By Andrew Donaldson for The Times:
Okay, it’s almost 900 pages, but you’re not going to find a better single-volume history of the conflict.
IF YOU READ ONE BOOK THIS WEEK
The Second World War, by Anthony Beevor (W&N), R350
Already a bestseller in the UK, Beevor’s astounding history never loses touch with the human element of the war despite the vast global sweep of his narratives. Highly readable and accessible, this is an important, informed and timely work.
THE ISSUE
Martin Amis has his mojo back. So said The Times of London on Saturday in its review of his Lionel Asbo: State of England (Vintage).
The newspaper admitted it was a little wary of the novel; soon after its publication, the UK government announced that it was scrapping its Anti-Social Behaviour Orders.
“Nothing dates like a dead acronym,” it said.

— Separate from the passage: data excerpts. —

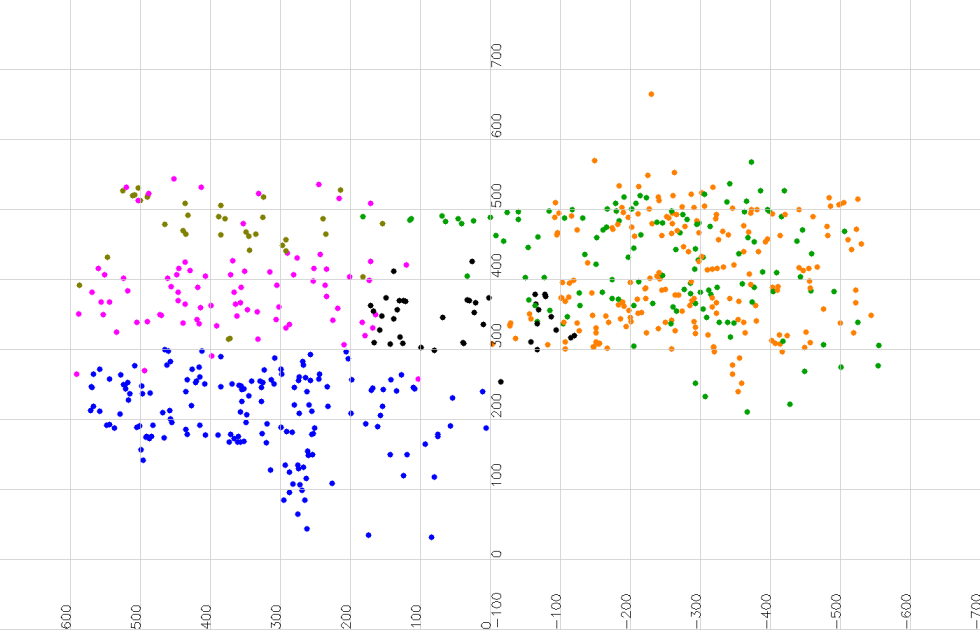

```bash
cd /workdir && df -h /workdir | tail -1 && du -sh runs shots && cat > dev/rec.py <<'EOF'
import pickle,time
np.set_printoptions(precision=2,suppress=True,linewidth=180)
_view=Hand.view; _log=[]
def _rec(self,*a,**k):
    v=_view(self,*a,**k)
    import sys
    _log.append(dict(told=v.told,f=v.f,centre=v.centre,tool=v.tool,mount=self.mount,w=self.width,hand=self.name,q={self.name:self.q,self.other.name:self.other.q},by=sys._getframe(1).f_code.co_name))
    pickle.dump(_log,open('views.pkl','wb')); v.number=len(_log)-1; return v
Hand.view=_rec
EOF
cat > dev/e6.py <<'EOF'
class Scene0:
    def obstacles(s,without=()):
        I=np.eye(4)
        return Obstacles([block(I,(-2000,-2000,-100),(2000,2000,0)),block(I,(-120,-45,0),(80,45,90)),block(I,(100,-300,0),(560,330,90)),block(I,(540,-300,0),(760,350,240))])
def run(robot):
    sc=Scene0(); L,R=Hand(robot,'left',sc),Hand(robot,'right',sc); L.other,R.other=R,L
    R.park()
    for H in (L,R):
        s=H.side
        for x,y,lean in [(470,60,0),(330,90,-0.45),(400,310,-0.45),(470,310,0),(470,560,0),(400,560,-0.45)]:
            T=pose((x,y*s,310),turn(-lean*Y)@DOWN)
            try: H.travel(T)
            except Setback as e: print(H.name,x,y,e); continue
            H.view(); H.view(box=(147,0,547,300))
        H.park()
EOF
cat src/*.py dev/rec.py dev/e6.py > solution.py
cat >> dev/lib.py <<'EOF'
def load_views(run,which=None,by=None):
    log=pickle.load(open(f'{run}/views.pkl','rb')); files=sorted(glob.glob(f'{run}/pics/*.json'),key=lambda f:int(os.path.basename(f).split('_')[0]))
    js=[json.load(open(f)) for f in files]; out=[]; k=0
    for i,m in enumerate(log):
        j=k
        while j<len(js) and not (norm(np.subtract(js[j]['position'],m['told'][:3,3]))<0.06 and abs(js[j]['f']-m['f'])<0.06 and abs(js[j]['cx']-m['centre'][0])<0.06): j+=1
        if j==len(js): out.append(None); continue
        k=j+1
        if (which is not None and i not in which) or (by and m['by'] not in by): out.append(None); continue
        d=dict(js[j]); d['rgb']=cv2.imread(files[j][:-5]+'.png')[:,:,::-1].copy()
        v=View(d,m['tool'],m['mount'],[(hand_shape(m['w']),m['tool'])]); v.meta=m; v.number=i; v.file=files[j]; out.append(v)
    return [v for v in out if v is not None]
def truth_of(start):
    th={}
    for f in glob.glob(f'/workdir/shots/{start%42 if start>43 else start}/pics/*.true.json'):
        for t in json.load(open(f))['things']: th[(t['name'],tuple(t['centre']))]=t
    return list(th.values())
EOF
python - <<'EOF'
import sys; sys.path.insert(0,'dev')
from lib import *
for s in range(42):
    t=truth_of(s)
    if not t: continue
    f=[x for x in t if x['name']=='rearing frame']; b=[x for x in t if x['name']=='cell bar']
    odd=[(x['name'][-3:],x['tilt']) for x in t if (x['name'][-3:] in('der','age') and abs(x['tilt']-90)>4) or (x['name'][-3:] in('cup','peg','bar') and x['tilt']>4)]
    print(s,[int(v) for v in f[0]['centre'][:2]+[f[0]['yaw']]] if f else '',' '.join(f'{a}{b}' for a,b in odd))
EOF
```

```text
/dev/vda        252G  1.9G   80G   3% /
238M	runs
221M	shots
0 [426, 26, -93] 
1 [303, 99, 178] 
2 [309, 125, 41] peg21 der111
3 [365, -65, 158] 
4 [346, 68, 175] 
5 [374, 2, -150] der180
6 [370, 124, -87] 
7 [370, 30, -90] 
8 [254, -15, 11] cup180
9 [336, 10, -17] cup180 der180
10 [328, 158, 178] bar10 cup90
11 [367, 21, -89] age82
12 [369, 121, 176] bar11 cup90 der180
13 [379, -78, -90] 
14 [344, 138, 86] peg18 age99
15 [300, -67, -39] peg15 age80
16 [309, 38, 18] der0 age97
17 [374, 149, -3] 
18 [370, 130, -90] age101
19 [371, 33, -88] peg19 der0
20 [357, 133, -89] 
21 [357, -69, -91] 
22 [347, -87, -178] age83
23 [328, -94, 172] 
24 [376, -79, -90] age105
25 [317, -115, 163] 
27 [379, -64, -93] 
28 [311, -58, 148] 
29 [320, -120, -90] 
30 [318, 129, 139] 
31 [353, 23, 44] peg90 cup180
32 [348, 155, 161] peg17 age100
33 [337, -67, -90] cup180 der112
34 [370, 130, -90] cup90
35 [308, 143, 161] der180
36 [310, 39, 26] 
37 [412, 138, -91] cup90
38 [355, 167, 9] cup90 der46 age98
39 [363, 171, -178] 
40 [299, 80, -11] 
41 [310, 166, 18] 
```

More ominously, the novel had been trumpeted for its “devastating portrayal” of British society. Its violent antihero keeps pit bulls in a London high-rise and wins £140-million on the lottery while in prison. There are accounts of girls giving birth at 12, a 15-year-old boy having sex with his 39-year-old grandmother and various other horrors, so it was feared this was going to be a prolonged sneer at an “underclass” from a position of privilege.
“As it turns out,” The Times said, “the novel…is something of a joy – and strangely life affirming…Amis has returned to the subject matter that he does best.”
That said, the London Sunday Times promptly rubbished it the next day. Far from charting England’s decline, it merely pointed to the author’s “pursed-lipped amusement”, the newspaper said, “in which characters are loftily looked down on from vocabulary well above their heads (‘monothematic’, ‘philoprogenitive’), makes the satire snobbish. So does incessant mimicry of proletarian mispronunciations.”
CRASH COURSE
For fans of James Joyce’s Ulysses, June 16 is Bloomsday. It’s the day, in 1904, in which the book’s Lionel Bloom sets off on his vulgar Dublin adventure. On Saturday, the 90th anniversary of its publication, BBC’s Radio 4 will be broadcasting the UK’s first full-length dramatisation of the modernist classic – a five-and-a-half hour adaptation in seven chunks.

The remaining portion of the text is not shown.